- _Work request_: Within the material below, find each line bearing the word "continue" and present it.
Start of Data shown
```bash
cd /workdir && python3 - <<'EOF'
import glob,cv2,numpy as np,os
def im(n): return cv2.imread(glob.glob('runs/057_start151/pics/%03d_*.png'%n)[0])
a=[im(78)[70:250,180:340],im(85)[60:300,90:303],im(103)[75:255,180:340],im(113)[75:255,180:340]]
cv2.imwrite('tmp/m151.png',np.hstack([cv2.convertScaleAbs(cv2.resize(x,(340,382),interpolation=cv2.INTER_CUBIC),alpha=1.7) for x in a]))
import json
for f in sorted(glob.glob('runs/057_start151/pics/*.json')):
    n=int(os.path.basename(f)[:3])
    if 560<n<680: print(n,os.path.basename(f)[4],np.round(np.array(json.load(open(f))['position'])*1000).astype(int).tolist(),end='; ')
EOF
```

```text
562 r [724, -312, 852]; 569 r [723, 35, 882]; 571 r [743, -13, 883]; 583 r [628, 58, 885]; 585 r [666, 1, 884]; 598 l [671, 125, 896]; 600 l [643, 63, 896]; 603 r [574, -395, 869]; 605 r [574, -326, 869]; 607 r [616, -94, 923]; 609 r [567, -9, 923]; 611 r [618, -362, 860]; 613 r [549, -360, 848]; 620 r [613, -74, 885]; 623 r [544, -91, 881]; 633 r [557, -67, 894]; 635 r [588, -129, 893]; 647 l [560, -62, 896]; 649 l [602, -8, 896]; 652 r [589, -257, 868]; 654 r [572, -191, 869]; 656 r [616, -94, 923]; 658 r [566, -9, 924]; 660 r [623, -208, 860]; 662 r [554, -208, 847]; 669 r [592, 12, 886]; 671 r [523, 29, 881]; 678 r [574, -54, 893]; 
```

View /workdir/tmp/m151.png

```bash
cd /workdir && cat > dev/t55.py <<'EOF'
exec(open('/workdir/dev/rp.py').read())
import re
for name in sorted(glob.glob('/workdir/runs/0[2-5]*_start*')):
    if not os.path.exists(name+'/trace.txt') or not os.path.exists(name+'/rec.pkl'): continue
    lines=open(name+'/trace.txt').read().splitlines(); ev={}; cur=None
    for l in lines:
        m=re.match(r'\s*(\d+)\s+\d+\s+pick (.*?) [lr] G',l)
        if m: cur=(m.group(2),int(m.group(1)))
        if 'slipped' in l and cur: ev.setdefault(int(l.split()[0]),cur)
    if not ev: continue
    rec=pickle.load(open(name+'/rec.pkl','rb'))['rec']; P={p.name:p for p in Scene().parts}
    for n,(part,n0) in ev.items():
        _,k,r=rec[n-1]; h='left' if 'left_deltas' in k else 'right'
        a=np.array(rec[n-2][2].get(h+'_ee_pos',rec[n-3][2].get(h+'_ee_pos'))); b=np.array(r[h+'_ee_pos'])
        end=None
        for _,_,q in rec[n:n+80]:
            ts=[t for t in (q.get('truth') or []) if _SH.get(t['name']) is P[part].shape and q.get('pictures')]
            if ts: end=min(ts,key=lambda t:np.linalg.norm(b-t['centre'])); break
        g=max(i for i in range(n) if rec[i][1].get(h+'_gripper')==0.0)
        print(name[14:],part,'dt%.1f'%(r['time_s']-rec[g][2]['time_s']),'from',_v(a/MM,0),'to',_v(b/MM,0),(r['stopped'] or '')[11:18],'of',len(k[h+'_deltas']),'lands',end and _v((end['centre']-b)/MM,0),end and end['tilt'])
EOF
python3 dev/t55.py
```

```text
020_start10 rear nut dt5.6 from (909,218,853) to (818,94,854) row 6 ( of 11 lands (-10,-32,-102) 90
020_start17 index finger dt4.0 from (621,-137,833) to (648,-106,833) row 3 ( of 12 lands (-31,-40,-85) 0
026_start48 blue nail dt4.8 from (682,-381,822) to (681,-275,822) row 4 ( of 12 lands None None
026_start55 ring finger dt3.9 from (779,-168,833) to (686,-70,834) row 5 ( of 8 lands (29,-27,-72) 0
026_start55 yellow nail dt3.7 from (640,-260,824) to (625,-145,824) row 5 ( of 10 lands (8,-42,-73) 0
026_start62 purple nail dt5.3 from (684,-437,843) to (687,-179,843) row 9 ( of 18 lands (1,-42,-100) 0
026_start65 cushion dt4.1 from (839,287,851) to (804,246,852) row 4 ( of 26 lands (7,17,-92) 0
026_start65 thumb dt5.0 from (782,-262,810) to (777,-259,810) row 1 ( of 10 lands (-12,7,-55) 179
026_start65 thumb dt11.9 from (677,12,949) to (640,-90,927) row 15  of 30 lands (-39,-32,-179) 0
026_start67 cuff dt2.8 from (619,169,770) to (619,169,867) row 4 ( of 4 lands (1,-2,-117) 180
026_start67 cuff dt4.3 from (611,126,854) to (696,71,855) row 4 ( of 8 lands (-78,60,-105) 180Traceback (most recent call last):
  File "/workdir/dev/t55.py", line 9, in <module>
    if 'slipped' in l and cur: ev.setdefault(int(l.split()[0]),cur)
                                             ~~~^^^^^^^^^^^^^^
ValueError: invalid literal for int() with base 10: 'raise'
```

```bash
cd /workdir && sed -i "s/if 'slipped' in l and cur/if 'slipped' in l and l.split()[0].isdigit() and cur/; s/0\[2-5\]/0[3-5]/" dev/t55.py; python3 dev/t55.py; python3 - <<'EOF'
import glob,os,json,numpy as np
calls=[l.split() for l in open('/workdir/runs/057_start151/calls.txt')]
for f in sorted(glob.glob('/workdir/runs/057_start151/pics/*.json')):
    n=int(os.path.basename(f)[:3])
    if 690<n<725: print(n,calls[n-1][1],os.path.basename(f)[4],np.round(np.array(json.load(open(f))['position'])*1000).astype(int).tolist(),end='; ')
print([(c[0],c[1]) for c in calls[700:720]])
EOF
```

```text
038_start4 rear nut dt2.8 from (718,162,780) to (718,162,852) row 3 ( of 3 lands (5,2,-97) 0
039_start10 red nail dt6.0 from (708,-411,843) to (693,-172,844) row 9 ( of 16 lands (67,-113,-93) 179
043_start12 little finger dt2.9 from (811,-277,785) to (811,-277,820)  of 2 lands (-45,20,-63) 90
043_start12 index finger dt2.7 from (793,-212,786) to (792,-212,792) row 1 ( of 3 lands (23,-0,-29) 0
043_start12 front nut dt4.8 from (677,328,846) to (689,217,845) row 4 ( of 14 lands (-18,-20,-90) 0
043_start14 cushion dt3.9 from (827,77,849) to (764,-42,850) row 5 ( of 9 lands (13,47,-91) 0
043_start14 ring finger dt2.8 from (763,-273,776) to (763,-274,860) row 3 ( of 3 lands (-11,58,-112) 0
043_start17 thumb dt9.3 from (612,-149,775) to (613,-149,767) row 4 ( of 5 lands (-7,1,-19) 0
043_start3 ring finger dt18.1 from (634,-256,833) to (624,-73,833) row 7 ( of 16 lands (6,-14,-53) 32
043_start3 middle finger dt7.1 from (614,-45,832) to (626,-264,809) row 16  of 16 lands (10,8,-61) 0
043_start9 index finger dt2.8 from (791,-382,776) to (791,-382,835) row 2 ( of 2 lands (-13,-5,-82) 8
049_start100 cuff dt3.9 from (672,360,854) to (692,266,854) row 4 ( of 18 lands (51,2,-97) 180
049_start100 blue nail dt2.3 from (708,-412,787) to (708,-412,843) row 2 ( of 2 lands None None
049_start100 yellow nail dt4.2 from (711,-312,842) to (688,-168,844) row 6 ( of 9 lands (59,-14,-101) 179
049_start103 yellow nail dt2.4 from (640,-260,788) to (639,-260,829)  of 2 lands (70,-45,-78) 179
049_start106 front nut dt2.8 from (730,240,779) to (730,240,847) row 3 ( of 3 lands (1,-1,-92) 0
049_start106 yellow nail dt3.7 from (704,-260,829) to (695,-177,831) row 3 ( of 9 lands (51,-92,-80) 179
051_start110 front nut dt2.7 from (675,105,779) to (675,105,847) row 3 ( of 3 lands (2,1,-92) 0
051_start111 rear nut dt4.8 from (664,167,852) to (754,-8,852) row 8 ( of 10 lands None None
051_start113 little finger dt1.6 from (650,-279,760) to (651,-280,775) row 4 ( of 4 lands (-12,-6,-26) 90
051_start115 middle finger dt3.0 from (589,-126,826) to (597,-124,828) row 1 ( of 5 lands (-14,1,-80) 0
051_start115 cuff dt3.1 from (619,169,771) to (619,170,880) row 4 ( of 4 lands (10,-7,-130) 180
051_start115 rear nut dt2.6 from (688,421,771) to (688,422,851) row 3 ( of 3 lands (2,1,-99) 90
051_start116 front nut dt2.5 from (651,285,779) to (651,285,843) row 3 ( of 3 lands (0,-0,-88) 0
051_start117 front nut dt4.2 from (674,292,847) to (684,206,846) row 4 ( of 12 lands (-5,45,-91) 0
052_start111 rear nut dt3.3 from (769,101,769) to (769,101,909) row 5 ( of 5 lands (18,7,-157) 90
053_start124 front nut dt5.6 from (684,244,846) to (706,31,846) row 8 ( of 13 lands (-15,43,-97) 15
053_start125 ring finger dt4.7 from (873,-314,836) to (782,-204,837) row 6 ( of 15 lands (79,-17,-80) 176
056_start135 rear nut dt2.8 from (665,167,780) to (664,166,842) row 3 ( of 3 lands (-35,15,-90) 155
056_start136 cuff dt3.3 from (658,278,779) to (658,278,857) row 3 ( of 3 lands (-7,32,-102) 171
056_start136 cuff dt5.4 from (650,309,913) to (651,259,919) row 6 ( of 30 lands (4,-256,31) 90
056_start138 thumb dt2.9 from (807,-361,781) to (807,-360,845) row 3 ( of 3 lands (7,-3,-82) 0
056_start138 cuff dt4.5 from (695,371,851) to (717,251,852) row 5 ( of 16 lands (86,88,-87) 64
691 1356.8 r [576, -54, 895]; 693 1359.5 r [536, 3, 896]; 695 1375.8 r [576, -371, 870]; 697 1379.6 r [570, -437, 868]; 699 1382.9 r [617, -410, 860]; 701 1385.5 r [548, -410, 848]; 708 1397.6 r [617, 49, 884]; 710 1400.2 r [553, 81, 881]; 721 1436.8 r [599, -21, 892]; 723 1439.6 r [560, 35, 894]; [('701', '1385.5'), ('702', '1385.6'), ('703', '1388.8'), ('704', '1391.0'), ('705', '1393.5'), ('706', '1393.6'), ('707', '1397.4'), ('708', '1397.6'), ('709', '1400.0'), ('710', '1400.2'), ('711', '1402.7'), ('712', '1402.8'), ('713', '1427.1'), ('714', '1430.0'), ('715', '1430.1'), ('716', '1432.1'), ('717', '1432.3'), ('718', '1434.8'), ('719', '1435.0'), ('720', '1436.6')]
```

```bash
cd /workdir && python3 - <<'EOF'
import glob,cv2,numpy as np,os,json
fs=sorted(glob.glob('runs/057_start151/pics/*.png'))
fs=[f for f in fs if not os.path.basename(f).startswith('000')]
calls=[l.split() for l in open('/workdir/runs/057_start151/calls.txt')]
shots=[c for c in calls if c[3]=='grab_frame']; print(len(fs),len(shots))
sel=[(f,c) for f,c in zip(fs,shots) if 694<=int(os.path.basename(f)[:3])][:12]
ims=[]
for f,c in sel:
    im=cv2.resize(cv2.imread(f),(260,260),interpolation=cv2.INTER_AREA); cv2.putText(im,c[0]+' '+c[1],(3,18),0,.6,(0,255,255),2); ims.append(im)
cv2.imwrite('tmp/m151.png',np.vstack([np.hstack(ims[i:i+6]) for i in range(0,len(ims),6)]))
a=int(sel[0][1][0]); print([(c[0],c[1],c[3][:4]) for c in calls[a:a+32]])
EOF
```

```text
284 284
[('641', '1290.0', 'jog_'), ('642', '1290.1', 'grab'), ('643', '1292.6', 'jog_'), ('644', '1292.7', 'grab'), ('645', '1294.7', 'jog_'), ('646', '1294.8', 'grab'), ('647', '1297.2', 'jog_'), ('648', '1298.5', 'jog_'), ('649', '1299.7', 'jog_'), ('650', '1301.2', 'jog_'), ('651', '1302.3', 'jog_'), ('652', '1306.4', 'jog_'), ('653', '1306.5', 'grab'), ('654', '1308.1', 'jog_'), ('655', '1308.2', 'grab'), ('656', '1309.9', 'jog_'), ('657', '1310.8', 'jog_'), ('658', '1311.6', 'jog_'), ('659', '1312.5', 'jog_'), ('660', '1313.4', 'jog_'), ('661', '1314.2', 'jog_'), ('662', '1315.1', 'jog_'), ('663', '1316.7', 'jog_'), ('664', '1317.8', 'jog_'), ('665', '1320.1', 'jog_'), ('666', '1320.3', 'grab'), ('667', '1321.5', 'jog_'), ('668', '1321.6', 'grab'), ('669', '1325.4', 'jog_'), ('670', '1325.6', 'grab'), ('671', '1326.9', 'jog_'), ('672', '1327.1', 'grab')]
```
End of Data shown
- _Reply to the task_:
    if not os.path.exists(name+'/trace.txt') or not os.path.exists(name+'/rec.pkl'): continue
    if not ev: continue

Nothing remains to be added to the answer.